METHOD FOR DETECTING MYCOBACTERIUM TUBERCULOSIS

Abstract

The present invention relates to a method for detecting Mycobacterium tuberculosis, which can replace the conventional culture method that takes a long time of four to eight weeks to detect active tuberculosis, and which is a method for detecting active Mycobacterium tuberculosis by using isotopes on a sample of a patient's sputum or bronchoalveolar lavage fluid.

Claims

1. A composition for detecting Mycobacterium tuberculosis in sputum or bronchoalveolar lavage fluid, comprising urea (.sup.13C-urea or .sup.14C-urea) composed of a carbon isotope.

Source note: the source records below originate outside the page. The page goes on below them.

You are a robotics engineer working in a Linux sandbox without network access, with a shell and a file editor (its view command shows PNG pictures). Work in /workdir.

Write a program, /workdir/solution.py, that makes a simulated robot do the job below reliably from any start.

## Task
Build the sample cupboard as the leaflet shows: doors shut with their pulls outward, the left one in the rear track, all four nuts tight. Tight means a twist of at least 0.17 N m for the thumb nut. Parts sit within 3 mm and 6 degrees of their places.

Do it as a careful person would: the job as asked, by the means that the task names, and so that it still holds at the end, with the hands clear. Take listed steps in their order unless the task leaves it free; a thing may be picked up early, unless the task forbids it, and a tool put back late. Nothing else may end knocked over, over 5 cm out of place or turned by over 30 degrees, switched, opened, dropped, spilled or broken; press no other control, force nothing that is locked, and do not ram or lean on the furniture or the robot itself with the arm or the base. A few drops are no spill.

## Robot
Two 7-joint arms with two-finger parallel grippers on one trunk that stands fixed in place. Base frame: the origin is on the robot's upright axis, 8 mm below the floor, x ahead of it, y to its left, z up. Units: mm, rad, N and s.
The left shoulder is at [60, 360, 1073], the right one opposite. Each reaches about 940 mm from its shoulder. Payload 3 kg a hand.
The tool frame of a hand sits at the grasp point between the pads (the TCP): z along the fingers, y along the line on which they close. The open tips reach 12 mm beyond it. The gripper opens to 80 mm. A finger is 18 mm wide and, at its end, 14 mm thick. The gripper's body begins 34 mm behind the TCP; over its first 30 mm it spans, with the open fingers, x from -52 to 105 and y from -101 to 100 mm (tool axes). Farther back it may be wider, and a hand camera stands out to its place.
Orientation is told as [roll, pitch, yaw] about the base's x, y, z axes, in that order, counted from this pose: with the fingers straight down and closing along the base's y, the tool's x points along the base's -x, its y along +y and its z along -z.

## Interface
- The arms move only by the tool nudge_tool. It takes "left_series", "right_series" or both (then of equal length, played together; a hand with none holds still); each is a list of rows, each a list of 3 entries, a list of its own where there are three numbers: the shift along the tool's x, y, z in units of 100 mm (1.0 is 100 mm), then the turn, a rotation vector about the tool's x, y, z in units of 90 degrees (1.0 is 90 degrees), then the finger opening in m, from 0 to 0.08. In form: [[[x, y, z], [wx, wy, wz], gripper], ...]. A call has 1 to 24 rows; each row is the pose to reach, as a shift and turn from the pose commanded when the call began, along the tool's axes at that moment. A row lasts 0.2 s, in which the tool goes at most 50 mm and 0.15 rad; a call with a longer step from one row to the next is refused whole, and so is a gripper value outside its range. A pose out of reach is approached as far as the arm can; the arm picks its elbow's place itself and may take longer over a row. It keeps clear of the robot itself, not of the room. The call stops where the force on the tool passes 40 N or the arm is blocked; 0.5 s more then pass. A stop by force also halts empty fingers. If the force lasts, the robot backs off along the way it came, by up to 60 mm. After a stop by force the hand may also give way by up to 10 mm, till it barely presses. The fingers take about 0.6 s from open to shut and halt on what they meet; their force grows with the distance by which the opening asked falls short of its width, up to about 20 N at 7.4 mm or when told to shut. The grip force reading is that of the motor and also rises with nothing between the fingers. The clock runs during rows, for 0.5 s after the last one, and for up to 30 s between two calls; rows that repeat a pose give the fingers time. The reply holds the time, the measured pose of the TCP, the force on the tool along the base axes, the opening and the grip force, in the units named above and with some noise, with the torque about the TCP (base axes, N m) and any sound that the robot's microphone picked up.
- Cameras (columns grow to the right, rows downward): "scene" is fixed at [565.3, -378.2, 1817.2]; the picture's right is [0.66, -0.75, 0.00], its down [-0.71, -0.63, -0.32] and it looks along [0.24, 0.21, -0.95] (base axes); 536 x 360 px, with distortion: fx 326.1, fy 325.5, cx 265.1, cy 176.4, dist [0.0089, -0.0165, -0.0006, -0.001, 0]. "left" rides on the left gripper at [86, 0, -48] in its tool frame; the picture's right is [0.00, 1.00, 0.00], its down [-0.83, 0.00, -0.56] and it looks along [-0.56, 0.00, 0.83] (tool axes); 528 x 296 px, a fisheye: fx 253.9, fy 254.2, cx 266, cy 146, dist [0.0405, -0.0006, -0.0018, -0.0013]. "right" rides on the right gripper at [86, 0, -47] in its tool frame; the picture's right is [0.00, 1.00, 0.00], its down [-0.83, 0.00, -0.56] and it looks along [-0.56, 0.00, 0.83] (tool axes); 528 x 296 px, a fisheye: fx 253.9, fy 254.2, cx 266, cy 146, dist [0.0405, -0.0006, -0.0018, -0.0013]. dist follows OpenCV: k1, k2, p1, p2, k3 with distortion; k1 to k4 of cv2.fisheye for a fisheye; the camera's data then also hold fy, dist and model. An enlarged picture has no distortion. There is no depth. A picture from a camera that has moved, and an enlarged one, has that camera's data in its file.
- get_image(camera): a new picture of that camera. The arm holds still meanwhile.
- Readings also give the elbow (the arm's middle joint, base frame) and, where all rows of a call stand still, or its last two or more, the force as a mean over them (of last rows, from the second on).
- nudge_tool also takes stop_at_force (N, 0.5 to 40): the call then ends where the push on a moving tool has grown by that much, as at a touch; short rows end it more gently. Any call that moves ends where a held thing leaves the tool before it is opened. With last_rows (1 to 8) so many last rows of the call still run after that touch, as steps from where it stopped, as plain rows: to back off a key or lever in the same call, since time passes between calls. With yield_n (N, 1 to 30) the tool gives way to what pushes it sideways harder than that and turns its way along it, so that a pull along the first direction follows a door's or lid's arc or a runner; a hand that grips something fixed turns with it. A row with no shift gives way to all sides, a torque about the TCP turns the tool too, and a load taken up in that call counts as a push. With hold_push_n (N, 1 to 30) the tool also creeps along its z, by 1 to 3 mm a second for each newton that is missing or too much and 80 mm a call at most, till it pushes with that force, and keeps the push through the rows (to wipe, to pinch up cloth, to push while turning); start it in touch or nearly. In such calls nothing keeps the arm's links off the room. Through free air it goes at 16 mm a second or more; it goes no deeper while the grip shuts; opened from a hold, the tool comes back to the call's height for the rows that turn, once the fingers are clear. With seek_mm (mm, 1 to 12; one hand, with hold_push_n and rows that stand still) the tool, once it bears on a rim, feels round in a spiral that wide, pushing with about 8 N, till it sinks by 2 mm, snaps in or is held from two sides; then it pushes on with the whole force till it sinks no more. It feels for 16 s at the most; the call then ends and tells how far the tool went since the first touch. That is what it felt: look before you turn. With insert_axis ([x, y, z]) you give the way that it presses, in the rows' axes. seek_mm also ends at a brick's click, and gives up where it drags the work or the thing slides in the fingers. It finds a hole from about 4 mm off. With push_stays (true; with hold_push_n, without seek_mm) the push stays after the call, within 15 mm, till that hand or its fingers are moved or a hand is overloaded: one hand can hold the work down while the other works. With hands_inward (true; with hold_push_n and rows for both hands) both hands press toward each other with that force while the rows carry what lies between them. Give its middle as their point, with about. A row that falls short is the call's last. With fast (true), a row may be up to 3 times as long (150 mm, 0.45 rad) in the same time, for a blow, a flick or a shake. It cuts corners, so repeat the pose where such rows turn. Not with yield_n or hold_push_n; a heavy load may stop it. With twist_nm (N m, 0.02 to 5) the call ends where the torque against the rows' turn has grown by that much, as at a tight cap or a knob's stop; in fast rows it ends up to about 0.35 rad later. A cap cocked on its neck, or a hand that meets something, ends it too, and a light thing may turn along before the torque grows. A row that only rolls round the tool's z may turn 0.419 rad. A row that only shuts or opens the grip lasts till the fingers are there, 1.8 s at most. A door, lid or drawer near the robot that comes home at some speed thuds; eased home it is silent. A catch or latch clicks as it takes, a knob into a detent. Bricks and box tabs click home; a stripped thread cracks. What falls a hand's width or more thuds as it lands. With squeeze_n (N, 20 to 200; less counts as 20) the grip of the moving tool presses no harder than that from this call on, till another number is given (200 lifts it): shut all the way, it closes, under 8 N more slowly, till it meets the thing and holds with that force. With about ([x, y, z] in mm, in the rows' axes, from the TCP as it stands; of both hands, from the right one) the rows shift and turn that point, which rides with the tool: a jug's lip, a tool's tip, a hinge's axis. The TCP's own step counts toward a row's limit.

2. The composition of claim 1, wherein the Mycobacterium tuberculosis is active Mycobacterium tuberculosis.

3. The composition of claim 1, wherein the composition detects a culture product for 1 to 7 days as a target.

4. A method for detecting Mycobacterium tuberculosis, comprising the steps of: (a) treating a biological sample isolated from a patient suspected of tuberculosis with NaOH or N-acetyl-L-cysteine (NALC)-NaOH; (b) culturing the sample treated with NaOH or N-acetyl-L-cysteine (NALC)-NaOH in a liquid medium for culturing Mycobacterium tuberculosis; (c) treating a culture product cultured in the liquid medium with urea (.sup.13C-urea or .sup.14C-urea) composed of a carbon isotope; and (d) measuring .sup.13CO.sub.2 or .sup.14CO.sub.2 of the culture product.

5. The method of claim 4, wherein the biological sample is sputum or bronchoalveolar lavage fluid.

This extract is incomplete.